22 comments on “Perfectly Good: The Top 10 John Hiatt Songs

  1. Scoop McGuire

    Honorable Mention – Lipstick Sunset and one should check out the live version of Thing Called Love off of Hiatt Comes Alive at Budokan – swampy swampy swampy

    • Lipstick Sunset is an excellent song, and that live version of Thing Called Love from “Comes Alive At Budokan?” is amazing!

  2. Can’t go wrong with most of the Hiatt catalogue, but I would offer up “She Loves the Jerk,” “Trudy and Dave” and (as politically incorrect as it may sound) “The Negros Were Dancing” which I think is a fantastic “white guy” tribute to the music of Black Culture.

  3. No argument. More subjective suggestions…”Drive South”, “Permanent Hurt”, “Slow Turning”, “Something Wild”, “Buffalo River Home”, “Angel” & “Real Fine Love”.

    Ever considered makin’ it a “Top 20”, JV? :]

  4. George Guttler

    “She Don’t Love Nobody” covered by Nick Lowe and by the Desert Rose Band……also his entire “Walk On” LP from 1995, esp “Your Love Is My Rest”
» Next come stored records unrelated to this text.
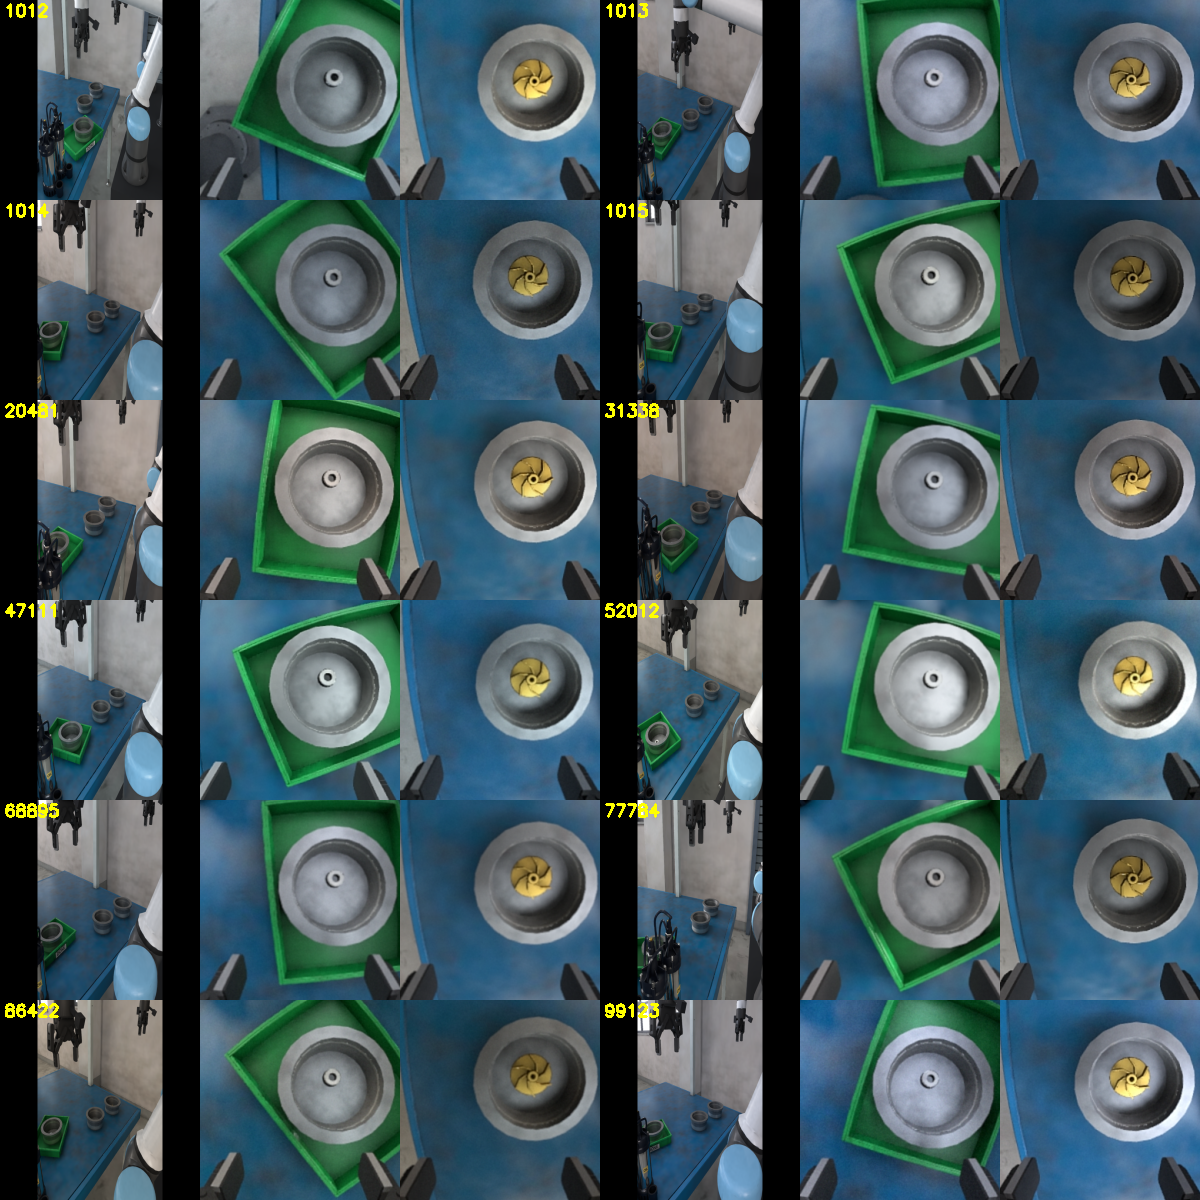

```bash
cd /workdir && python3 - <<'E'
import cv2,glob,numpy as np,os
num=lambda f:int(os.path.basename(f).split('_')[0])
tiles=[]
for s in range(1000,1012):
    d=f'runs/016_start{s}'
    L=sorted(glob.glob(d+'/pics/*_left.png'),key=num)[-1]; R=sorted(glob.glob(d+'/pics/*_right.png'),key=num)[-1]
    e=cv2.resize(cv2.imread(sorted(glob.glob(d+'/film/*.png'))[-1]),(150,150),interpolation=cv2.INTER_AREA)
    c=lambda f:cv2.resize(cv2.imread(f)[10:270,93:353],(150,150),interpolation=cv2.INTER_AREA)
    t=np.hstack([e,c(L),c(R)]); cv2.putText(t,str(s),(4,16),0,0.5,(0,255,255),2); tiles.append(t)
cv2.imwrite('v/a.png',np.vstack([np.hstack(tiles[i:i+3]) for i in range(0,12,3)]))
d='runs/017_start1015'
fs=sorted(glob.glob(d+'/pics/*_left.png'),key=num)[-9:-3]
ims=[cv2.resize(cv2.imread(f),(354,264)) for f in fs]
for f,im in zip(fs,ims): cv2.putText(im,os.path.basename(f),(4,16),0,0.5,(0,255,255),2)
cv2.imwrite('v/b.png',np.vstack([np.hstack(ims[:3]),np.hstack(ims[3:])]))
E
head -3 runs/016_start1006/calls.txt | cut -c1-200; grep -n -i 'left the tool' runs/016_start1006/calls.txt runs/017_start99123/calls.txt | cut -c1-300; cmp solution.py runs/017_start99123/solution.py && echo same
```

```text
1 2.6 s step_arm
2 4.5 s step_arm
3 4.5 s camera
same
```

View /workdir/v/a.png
    • “She Don’t Love Nobody” is fantastic, and you’re absolutely right about “Walk On.” It’s a very good (and often underrated) album.

  5. Jim Lunsford

    “Feels Like Rain” is one the very best recordings I know. Evocative lyrics, a production/arrangement that underscores the mood of the song, and an incredibly passionate performance by Hiatt make this song more than great — it’s a Desert Island Disk. Check it out.

    • Jim, I agree that “Feels Like Rain” is one of Hiatt’s best. It just missed making the cut. So hard to choose just ten songs from such a rich catalogue.

  6. Yeah…I think you could get a Top 20 out of Hiatt with no problem. In addition to those tunes mentioned previously I’d venture that he also ranks with Randy Newman as one of the funniest writers around. How can you not laugh at tunes like “Ethylene” or “Solar Sex Panel.”

  7. Chris Koenig

    “ Icy Blue Heart” gives me the chills.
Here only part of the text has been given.